In a recent column, Adams warned future students that professors will try to destroy their faith, that they will say science has disproved the existence of God, that they will attack the unborn and that they will insist there is no objective basis for truth or morality.

Now, I am no expert on the academic thicket. But I have two degrees, and I have attended five colleges and taught at six. Not once have I ever heard a professor try to do any of those things.

Yet Adams makes it sound inevitable. He even committed the grievous offense of attacking a student by name in one of his columns.

I have never insulted a student in print, and no faculty member or administrator has ever asked me about my political convictions or religious beliefs. No political standards for instruction have ever been imposed or even suggested. Nobody checks my work to see if I conform to any politically correct standard.
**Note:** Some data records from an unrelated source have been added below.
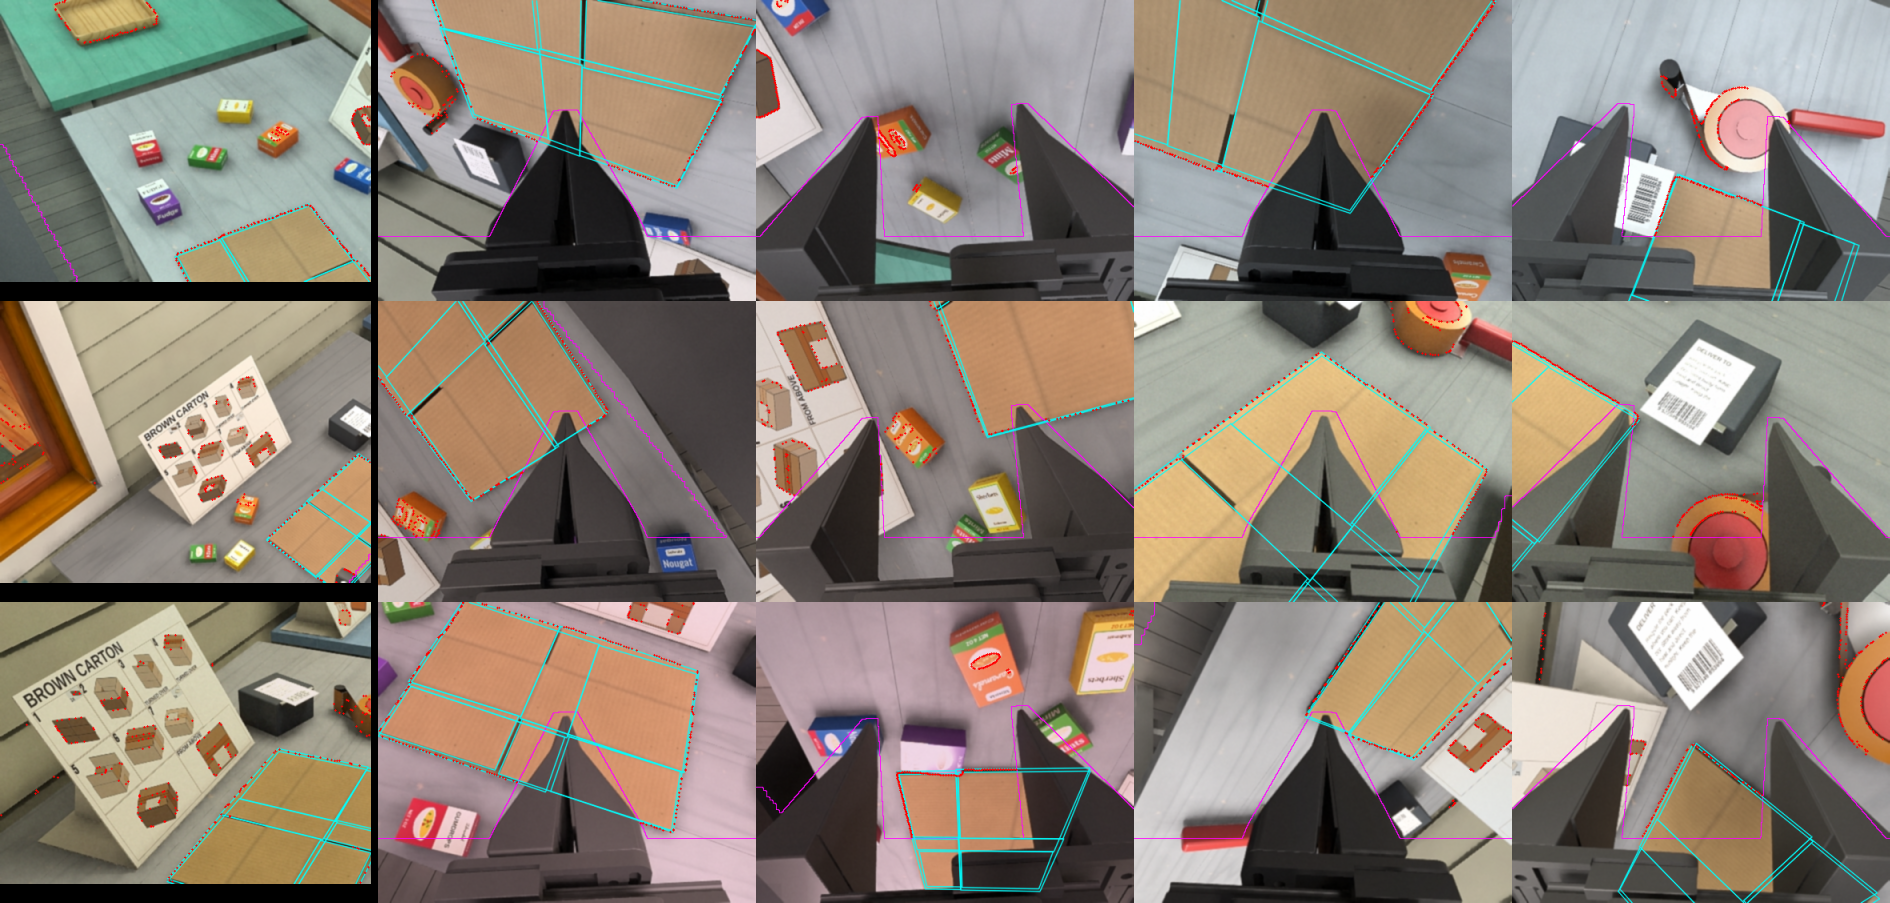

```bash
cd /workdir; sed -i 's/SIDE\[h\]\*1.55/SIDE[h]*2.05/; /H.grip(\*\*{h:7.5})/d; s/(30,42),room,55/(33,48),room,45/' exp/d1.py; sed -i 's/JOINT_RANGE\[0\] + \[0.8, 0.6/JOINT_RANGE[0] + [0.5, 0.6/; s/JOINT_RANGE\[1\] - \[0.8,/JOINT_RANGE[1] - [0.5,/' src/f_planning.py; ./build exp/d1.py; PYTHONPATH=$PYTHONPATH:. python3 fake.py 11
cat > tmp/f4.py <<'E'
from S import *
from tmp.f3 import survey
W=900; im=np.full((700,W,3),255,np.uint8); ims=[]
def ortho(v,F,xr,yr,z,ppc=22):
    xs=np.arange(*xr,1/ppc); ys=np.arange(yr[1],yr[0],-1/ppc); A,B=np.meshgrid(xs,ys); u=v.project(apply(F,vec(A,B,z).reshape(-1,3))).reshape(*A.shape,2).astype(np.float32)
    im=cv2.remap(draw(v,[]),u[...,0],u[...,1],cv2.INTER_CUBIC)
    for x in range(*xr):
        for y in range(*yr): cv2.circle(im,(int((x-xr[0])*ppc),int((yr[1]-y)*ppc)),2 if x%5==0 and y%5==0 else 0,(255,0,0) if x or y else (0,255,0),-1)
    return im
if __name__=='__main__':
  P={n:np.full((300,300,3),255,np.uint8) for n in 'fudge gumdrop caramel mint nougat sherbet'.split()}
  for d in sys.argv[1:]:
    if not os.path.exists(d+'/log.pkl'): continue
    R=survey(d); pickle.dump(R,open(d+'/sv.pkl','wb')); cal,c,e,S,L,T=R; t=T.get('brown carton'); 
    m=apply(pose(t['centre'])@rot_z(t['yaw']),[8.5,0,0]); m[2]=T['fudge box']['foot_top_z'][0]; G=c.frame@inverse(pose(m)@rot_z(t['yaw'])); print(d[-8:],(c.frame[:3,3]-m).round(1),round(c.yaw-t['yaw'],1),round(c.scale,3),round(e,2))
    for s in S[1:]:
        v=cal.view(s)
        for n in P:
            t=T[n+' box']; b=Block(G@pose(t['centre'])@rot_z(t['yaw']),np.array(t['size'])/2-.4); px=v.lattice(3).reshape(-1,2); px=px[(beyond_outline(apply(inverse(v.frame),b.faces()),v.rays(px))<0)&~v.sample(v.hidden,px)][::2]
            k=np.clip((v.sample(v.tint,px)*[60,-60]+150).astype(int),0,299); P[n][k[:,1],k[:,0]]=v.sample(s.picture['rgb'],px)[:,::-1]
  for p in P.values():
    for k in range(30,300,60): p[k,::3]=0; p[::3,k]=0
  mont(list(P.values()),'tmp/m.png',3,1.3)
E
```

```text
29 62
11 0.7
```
I don’t doubt that abuses occur. I have heard too many troubling anecdotes to think otherwise. But I have been around long enough that I ought to have encountered at least some shades of leftist indoctrination. Yet I haven’t.

It’s true that liberal professors predominate on college campuses. All my experience and all of the academic studies I’ve seen agree on that.

It’s also true that more educated people tend to be more liberal. For example, in the 10 best educated states, based on the percentage of adults who hold at least a bachelor’s degree, only two voted for a Republican presidential candidate in any of the last three presidential elections before 2016. That’s two states carried by Republicans in 30 tries.

In the 10 least educated states, only three Democrats won the presidential vote in those same three elections.

But it doesn’t necessarily mean that liberal professors create liberal college graduates. Studies suggest that professors do not indoctrinate their students and actually have little influence on their beliefs. Some professors have found, as I have, that on at least some cultural issues, students are already way more liberal than their teachers.

Evidence also suggests that academic life isn’t as hostile to conservatives as public opinion seems to have it. A self-identified conservative Republican found in a survey that only 7 percent of Republican faculty considered discrimination against those with “right-wing” views a serious problem on their campuses. Ninety-three percent said that if given a chance to do their careers over, they would still want to be college professors.

So Adams may be an outlier. Typically, he took shots at the University of Montana after controversy arose over his speech there. He said that UM “has never been a selective university with a stellar reputation,” and he accused Larry Abramson, dean of UM’s School of Journalism, of “smug academic hypocrisy.”

It’s true that Abramson didn’t present his case against Adams very well. You may also be sympathetic to many of the views Adams expressed in the columns I cited. No doubt he has taken some helpful stands on behalf of the First Amendment, and he apparently is a popular instructor.

But while his high-handed, antagonistic style brings many words to mind, “distinguished” is not one of them.